Sasuke menghela, “Kakimu memar. Pinggangmu juga pasti sakit karena tertabrak tadi.”

Demoㅡ”

“Lebih baik cepat mengobatinya.” Putus si raven. Berbelanja bisa kapan saja, sekarang mesti mengobati si pirang terlebih dahulu. Dia yang membawa si pengasuh, jadi mesti bertanggung jawab.

Naruto ingin membantah lagi. Dia sungguh tak apa dan tidak ingin merepotkan sang majikan. Nanti akan sembuh sendiri, begitu pikirnya. Belum dia mengutarakan keinginannya, beberapa orang menghampiri mereka. Diantara mereka ada anak kecil yang menjadi pelaku penabrakan si pirangㅡsesegukan sehabis menangis.

Ano ... sumimasen.” Seorang perempuan membungkukkan badan dalam bersamaaan pria di sebelahnya. “Maafkan kami yang tidak memperhatikan anak kami dan menyebabkan kecelakaan.” Lanjutnya penuh penyesalan.

Hontouni sumimasendeshita.” Sambung si pria, masih di posisi membungkuk.

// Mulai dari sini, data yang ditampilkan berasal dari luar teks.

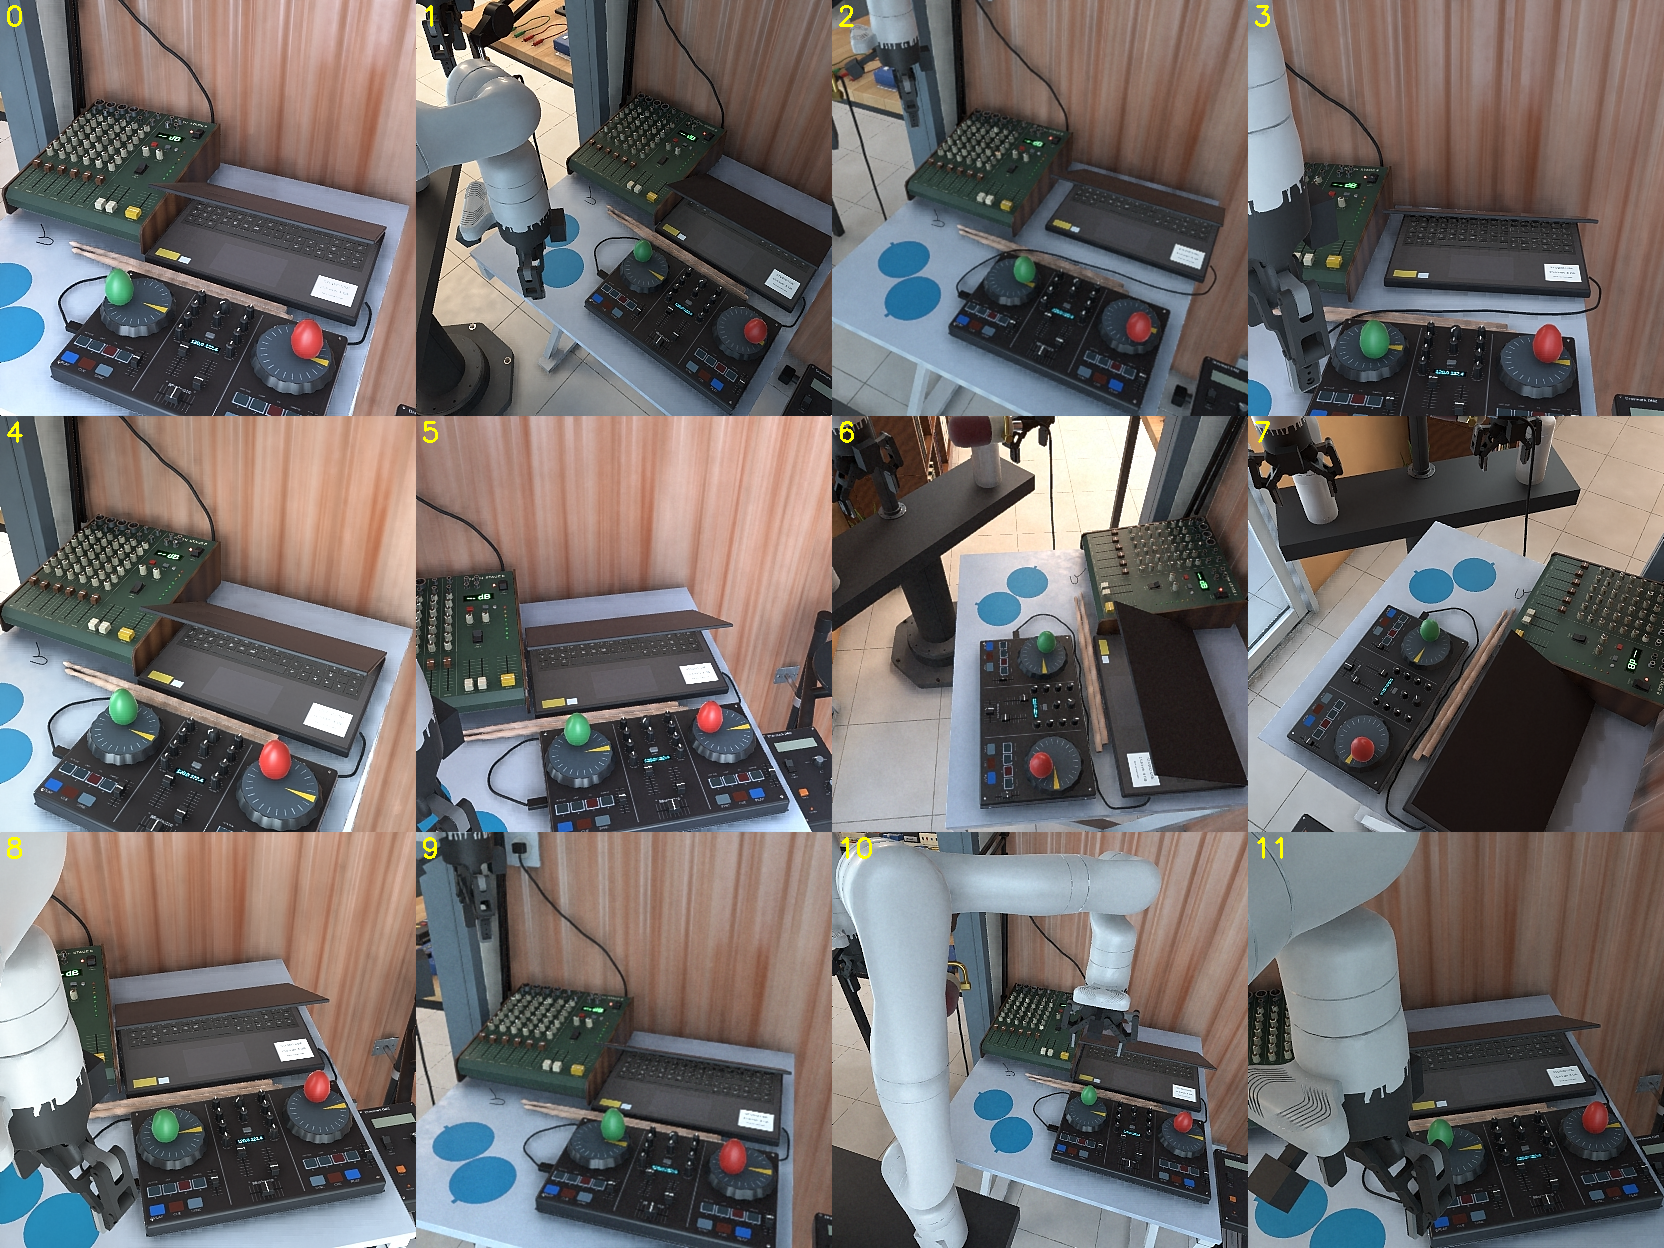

Dua orang pria berseragam keamanan yang berada di belakang keluarga itu ikut membungkuk. Meminta maaf atas ketidaknyamanan yang terjadi.

Naruto yang merasa tidak enak segera menyahut, “Iye, iye. Aku tidak apa-apa. Apa kau terluka?” dia balik bertanya pada si anak kecilㅡyang wajahnya basah dan masih terisakㅡmeski air mata tak lagi keluar. Pun dia khawatir pada si anak yang kelihatan takut dan merasa bersalah.

Anak itu melihat si pirang dengan pandangan sayu lalu mengangguk, “Gomen niichan.”

Si pirang menggeleng. Pun dalam hati bersyukur karena anak itu tidak terluka. Mungkin insting sebagai orang tuaㅡseorang ibuㅡmeski bukan anaknya, dia tetap khawatir. “Aku baik-baik saja. Lain kali hati-hati. Kau harus memperhatikan sekitarmu jika ingin melakukan sesuatu dan jangan bermain di tempat umum seperti ini.” Katanya sembari memberi nasehat dengan lembut.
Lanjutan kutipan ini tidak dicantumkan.